One of the key themes from Robert Penn Warren’s All the King’s Men involved the ethical question of how much hardball versus dirtyball should our politicians play in order to enact positive change (and where is the line between the two?). Many American liberals are wondering when does Obama’s softball end and his hardball begin? Whether labeling the villain is hardball or dirtyball, Obama is uncomfortable with public displays of confrontation. That is not necessarily a bad thing. An aide who witnessed the Obama walk out noted, “It was incredible. If the public saw Obama he would win in a landslide.” If passion alone won elections, yes Obama could stand to show more passion. But there is a fine line between passion and divisiveness. I agree with Westen that compelling narratives are essential, but I question whether or not it would be good for our country to label the villain. We already see so many negative ads during campaign season. To bring the same into policy negotiations could be detrimental to the public debate. Many would argue this already occurs.
There can be clear benefits to compromise. Over time perhaps the Republicans will see Obama’s willingness to compromise and join him in the center. Maybe moderates will value this “high road” tactic and appreciate (or even demand) that the parties work together for the country’s benefit. It is possible that Obama ascribes to Gandhi’s advice to “Be the change you want to see in the world.” If his goal is bi-partisanship, then he feels he must act in a bi-partisan manner. This reminds me of the “divide a dollar” negotiation exercise in which two students will receive a dollar if they can agree on how the dollar is to be divided. In silence one student writes an offer on a slip of paper and hands it to the other student, who may only write, “accept” or “reject.” Often a foreign (LL.M.) student will offer more than 50 cents to their partner in an effort to show good faith for future negotiations (even though there is no promise of future rounds in the exercise).

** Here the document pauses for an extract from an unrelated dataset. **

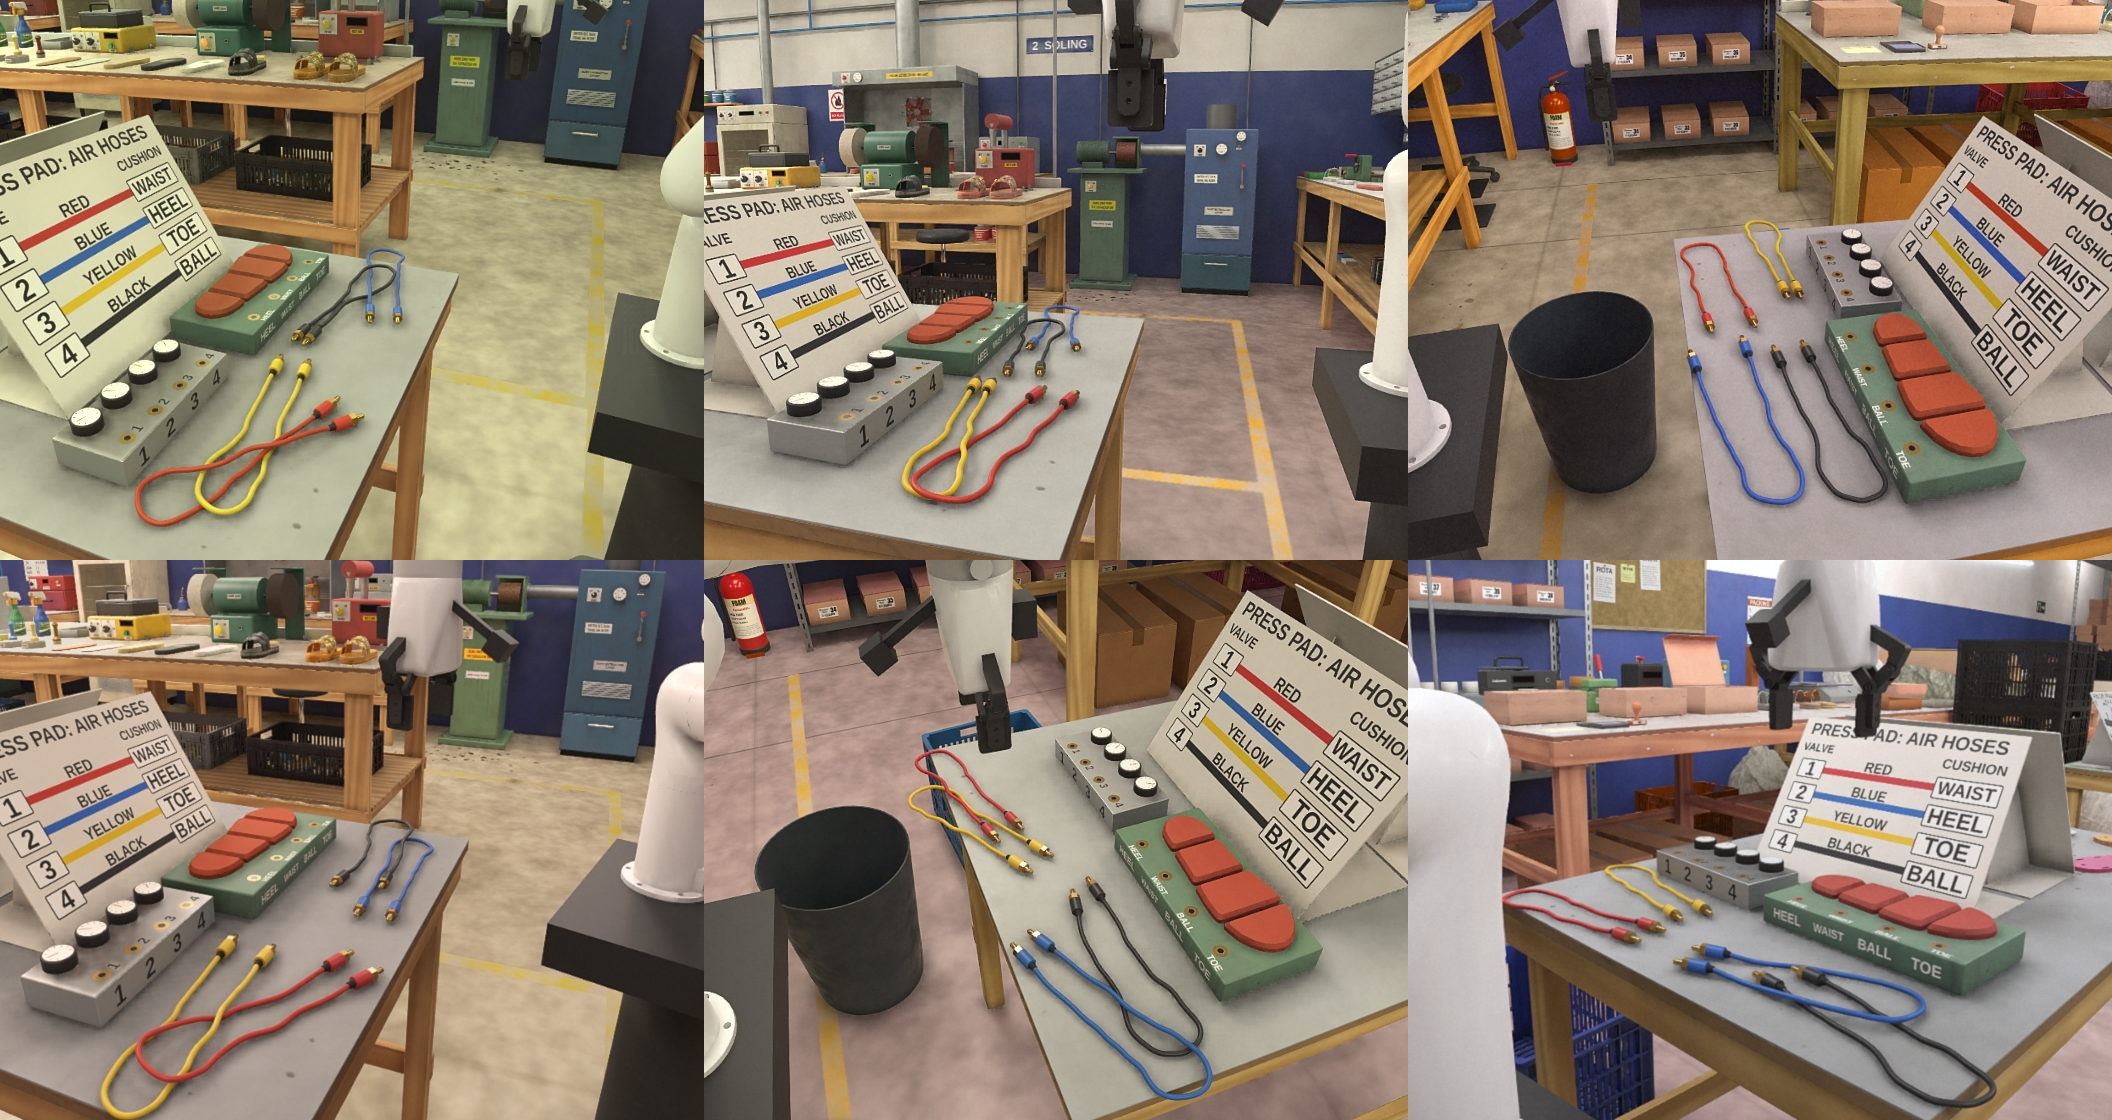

Just as the students in my class scratch their heads and marvel at the idea of offering more than half a dollar, so too American liberals are scratching their heads at the president’s preference for compromise. As a matter of simple political calculation, Obama may see public comments of a distributive nature as counterproductive and hurtful to his efforts to appeal to the moderate center. After all, it is unlikely that his liberal base will abandon him in the next election. Perhaps Obama is more competitive than it seems and his desire for “revenue enhancements” was a bargaining chip utilized to force agreement on raising the debt ceiling? There is so much we can never know. Even without a villain, the president must communicate his vision to the American people. In doing so he can improve his BATNA, his negotiation position, and his effectiveness at the negotiation table.
Brian Pappas, LL.M., J.D. is an Assistant Clinical Professor, and Associate Director of the Alternative Dispute Resolution Program at Michigan State University’s College of Law.